The Food Librarian said...

Wow! This is awesome. M's mom and family are sooo lucky to have you as a friend!

Anamika:The Sugarcrafter said...

Dear Linda
This is my first browse of your blog and the posts. You have a wonderful blog and the posts are very informative and has a beautiful visual impact. I loved being here. Greetings to you from Botswana !

Grace said...

oh heavens. that last picture with the golden crust and creamy cake and gorgeous berries has rendered me useless for the rest of the day. bravo! :)

Anonymous said...

I am the VERY fortunate M who was the recepient of the cheese cake and chocolate cake.

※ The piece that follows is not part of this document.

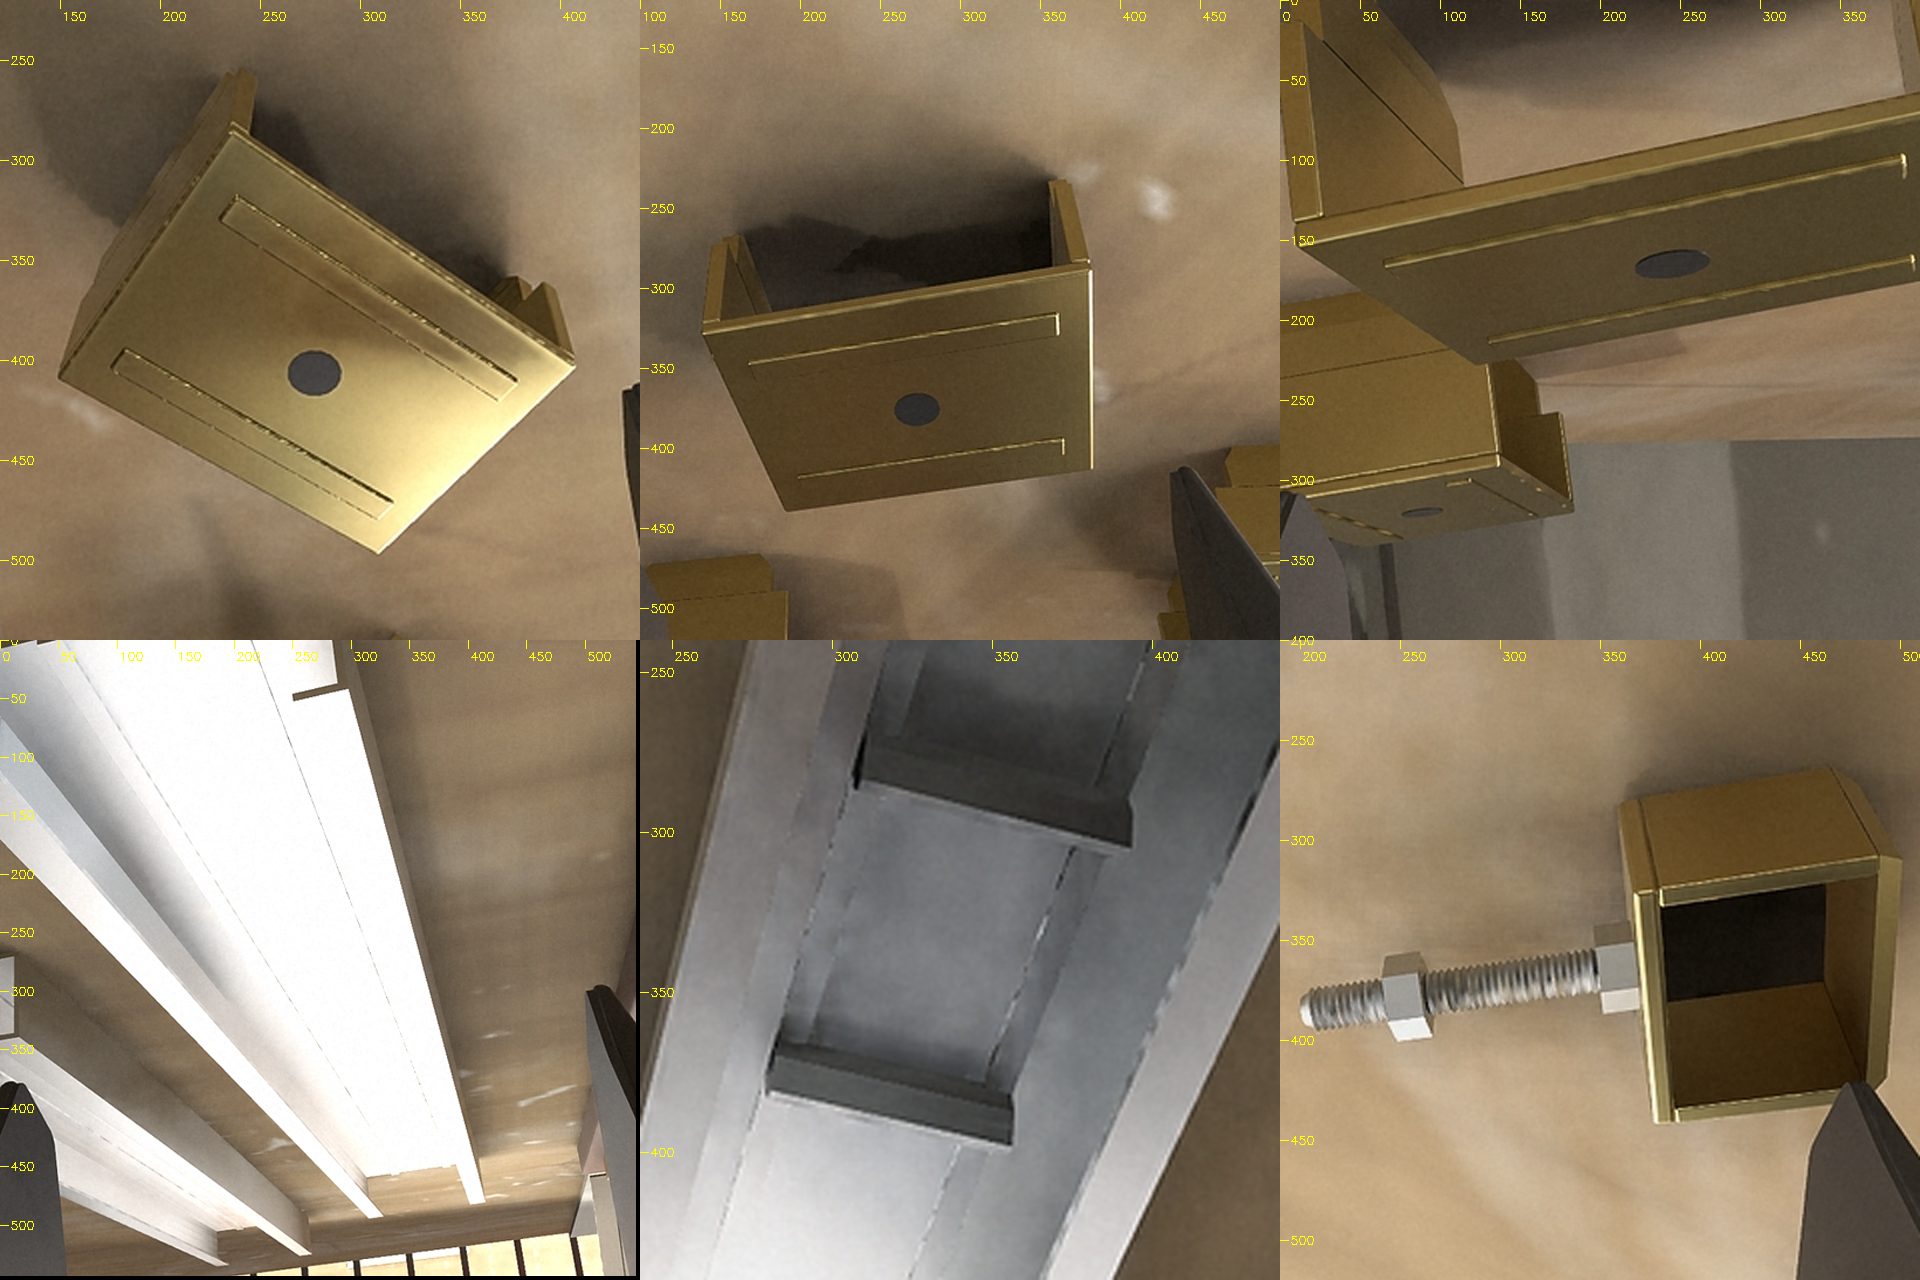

My family does not really get into desserts however this was a major exception. First of all, my Mom felt so special to have a cake made especially for her. It was truly a hit. As we had guests come in from out of town for the party they all took me aside and asked if they could just take a piece home with them. My mom was on cheesecake patrol and wanted to keep it so that she had it for the rest of her stay.
Both were amazingly beautiful and even more delicious.

Carol Peterman said...

This cheesecake looks like a celebration! Great job decorating.

My Sweet & Saucy said...

Looks like a perfect dessert to me!

Jerry said...

I'll take a slice anytime!

SiHaN said...

food porn indeed. that looks divine. i swear i'm going to start licking the screen in a moment.

Jaime said...

that is so beautiful w/the berries on top!

ayankeeinasouthernkitchen said...

Wow, great photos and I so want a slice. Nothing like a good cheesecake and the berries make it even better!